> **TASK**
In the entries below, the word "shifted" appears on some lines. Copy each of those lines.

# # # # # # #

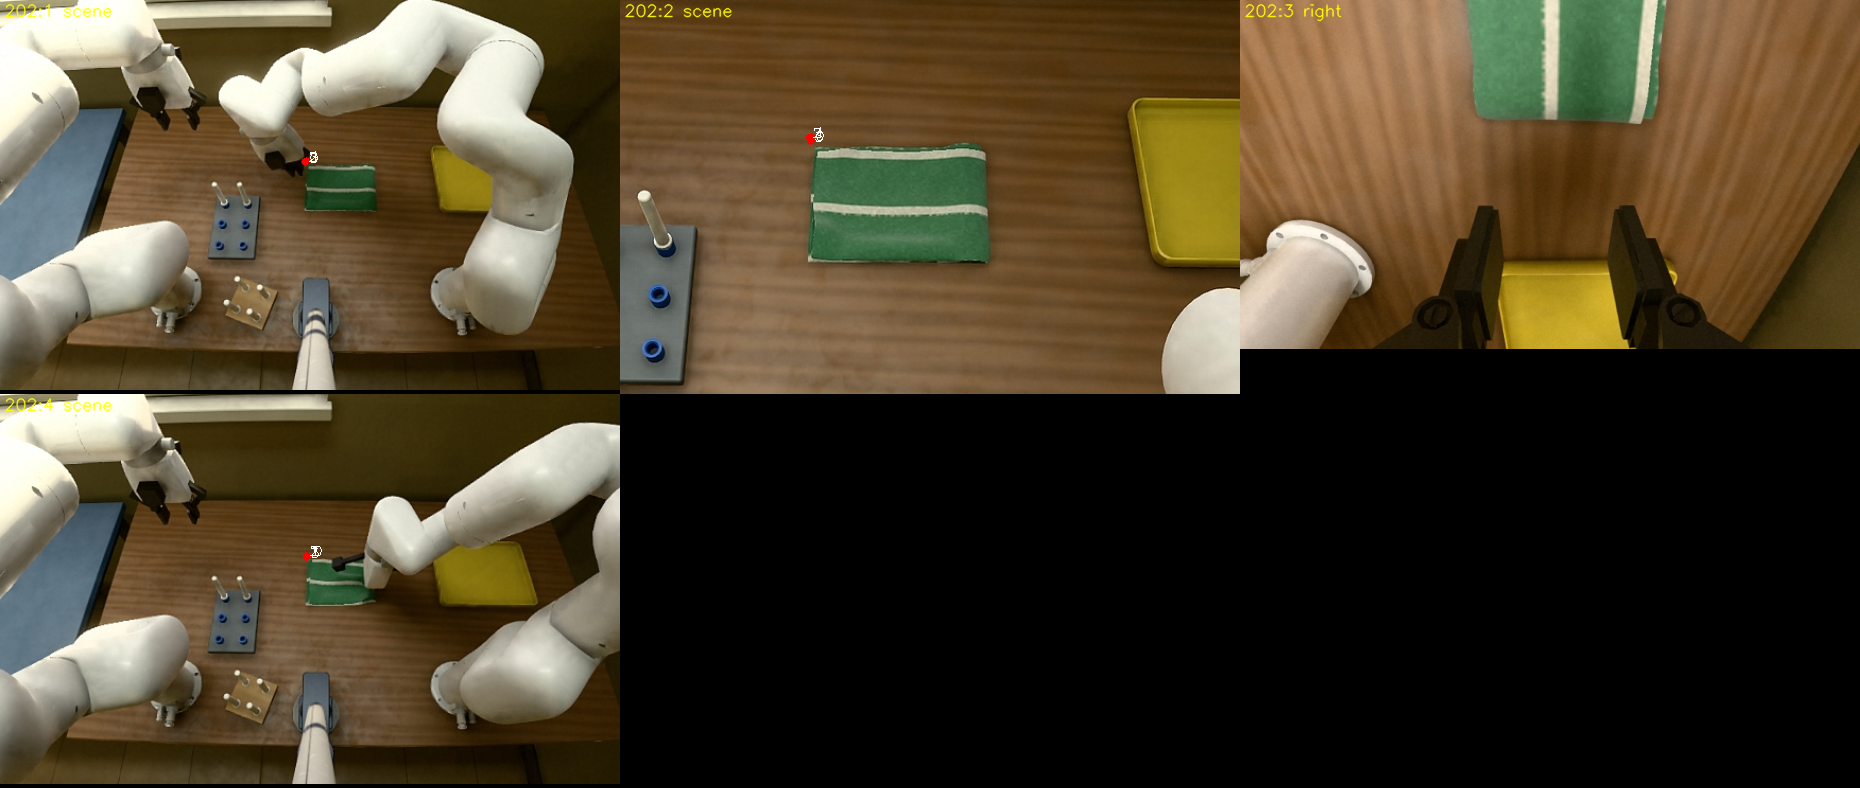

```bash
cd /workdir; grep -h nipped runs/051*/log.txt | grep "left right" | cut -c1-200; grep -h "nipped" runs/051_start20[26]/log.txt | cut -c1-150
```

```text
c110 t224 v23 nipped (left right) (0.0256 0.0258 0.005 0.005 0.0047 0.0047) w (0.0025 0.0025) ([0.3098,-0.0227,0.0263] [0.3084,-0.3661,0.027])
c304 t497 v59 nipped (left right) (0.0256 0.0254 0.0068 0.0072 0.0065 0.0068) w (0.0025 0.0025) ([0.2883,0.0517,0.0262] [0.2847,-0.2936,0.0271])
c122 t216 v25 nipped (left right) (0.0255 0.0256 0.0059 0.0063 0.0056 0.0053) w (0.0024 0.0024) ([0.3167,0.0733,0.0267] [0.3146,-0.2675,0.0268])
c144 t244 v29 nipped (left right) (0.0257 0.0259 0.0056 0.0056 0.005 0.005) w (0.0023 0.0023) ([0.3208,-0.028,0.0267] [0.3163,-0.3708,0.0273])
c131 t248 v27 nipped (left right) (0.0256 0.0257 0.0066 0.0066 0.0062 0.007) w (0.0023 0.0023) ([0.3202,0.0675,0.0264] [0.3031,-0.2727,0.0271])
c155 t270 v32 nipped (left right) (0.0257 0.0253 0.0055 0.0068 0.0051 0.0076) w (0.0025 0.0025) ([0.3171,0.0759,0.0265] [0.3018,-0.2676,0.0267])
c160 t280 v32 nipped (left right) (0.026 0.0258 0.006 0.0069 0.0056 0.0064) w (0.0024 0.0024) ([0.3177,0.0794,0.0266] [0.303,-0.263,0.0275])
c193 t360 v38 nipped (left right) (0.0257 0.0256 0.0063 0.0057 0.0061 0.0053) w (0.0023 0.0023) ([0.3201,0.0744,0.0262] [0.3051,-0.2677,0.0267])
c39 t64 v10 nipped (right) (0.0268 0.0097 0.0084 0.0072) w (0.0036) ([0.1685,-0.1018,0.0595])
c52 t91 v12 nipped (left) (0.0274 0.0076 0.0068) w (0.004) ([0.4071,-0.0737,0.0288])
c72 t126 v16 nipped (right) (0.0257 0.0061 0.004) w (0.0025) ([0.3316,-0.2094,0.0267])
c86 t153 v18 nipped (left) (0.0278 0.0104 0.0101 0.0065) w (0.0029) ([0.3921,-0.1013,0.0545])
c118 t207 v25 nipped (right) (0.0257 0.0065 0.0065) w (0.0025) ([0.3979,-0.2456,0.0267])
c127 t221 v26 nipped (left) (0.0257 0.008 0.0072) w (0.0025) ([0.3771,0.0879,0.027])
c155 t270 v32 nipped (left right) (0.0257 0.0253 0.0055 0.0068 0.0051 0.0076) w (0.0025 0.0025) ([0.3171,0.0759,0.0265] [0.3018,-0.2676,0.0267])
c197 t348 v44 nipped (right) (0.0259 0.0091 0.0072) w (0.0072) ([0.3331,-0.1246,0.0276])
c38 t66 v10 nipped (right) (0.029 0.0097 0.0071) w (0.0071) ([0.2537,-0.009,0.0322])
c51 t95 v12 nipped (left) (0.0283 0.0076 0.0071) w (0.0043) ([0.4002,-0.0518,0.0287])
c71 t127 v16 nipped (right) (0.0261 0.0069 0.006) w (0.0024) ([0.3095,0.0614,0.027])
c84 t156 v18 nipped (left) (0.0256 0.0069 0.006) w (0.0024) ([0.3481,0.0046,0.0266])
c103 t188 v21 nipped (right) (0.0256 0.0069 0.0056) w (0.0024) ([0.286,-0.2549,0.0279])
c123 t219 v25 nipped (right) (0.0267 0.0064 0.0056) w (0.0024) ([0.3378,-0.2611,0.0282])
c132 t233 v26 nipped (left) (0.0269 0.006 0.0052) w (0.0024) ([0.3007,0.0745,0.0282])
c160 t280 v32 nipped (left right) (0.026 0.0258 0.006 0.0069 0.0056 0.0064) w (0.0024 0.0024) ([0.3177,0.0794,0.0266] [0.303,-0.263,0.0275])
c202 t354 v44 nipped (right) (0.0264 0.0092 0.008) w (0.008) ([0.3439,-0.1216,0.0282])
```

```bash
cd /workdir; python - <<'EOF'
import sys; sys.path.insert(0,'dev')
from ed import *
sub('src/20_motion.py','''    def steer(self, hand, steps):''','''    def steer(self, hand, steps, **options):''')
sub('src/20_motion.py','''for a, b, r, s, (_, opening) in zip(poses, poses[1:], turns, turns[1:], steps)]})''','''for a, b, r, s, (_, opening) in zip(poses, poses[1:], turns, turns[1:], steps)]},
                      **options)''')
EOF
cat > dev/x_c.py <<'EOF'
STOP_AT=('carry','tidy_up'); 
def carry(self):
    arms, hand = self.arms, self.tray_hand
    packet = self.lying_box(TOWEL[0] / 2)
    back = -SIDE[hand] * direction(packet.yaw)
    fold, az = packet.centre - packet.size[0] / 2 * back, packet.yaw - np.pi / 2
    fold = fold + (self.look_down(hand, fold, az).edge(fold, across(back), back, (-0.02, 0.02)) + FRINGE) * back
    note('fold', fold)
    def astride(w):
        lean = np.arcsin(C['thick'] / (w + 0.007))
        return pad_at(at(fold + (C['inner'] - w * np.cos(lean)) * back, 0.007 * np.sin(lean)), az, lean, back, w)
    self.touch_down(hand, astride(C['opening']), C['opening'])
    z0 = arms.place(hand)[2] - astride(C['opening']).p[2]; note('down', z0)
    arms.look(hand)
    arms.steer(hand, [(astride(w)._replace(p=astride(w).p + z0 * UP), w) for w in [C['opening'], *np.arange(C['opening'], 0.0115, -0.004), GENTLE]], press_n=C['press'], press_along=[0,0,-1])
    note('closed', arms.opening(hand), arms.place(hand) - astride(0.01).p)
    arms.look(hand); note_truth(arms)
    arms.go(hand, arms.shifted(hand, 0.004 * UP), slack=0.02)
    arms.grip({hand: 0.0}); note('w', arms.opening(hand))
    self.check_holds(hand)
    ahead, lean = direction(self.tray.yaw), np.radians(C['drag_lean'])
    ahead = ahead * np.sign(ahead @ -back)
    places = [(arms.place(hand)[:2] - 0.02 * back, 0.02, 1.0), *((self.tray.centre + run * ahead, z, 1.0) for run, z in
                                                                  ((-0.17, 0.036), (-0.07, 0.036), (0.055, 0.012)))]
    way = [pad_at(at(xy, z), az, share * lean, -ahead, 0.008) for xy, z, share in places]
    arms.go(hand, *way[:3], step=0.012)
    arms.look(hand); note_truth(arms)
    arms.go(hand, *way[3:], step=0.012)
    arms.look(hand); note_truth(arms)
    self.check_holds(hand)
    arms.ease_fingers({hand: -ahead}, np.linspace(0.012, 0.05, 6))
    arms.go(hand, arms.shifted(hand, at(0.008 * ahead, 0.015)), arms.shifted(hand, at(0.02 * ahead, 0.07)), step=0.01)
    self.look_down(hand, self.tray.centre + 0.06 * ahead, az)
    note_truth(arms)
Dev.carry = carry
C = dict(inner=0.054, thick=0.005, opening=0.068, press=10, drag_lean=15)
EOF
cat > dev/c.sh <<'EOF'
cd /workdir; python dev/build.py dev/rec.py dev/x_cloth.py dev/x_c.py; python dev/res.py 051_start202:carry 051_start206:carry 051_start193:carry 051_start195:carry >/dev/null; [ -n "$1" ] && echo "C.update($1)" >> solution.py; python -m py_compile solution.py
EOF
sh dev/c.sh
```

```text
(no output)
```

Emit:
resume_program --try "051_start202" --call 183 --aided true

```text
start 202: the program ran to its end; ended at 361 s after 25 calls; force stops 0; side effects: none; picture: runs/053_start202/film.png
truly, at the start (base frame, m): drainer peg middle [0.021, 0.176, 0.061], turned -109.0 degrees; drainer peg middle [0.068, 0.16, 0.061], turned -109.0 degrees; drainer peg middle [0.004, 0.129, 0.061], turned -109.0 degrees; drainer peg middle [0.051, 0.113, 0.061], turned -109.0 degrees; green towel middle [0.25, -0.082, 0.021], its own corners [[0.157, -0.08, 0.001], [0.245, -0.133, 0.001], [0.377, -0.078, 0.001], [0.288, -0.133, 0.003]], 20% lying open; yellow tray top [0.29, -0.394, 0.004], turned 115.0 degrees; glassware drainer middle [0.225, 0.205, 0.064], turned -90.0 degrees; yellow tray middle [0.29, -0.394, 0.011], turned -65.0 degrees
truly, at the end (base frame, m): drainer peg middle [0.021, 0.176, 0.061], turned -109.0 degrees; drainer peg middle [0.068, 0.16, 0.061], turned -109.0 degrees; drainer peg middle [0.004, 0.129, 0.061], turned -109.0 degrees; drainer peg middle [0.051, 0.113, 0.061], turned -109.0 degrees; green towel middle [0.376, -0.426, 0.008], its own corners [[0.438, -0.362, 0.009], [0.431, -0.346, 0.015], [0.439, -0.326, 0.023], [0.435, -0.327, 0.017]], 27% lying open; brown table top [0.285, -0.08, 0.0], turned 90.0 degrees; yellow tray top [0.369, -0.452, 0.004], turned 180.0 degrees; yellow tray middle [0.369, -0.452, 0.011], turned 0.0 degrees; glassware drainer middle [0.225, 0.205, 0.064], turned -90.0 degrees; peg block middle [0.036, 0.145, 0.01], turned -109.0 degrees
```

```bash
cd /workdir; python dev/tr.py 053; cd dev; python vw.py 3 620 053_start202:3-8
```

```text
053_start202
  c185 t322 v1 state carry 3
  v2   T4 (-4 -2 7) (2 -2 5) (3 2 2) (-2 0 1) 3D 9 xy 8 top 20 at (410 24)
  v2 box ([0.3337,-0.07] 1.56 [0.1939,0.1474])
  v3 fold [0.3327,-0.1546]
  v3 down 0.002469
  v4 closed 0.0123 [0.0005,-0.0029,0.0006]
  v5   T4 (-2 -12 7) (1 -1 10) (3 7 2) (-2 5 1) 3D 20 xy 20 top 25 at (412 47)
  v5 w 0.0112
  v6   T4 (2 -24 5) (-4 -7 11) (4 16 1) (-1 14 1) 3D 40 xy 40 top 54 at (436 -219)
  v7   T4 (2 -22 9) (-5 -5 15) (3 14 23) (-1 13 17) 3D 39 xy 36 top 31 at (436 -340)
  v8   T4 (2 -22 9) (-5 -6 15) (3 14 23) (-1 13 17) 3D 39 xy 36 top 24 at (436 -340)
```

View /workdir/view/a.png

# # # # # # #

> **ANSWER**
    arms.go(hand, arms.shifted(hand, 0.004 * UP), slack=0.02)
    arms.go(hand, arms.shifted(hand, at(0.008 * ahead, 0.015)), arms.shifted(hand, at(0.02 * ahead, 0.07)), step=0.01)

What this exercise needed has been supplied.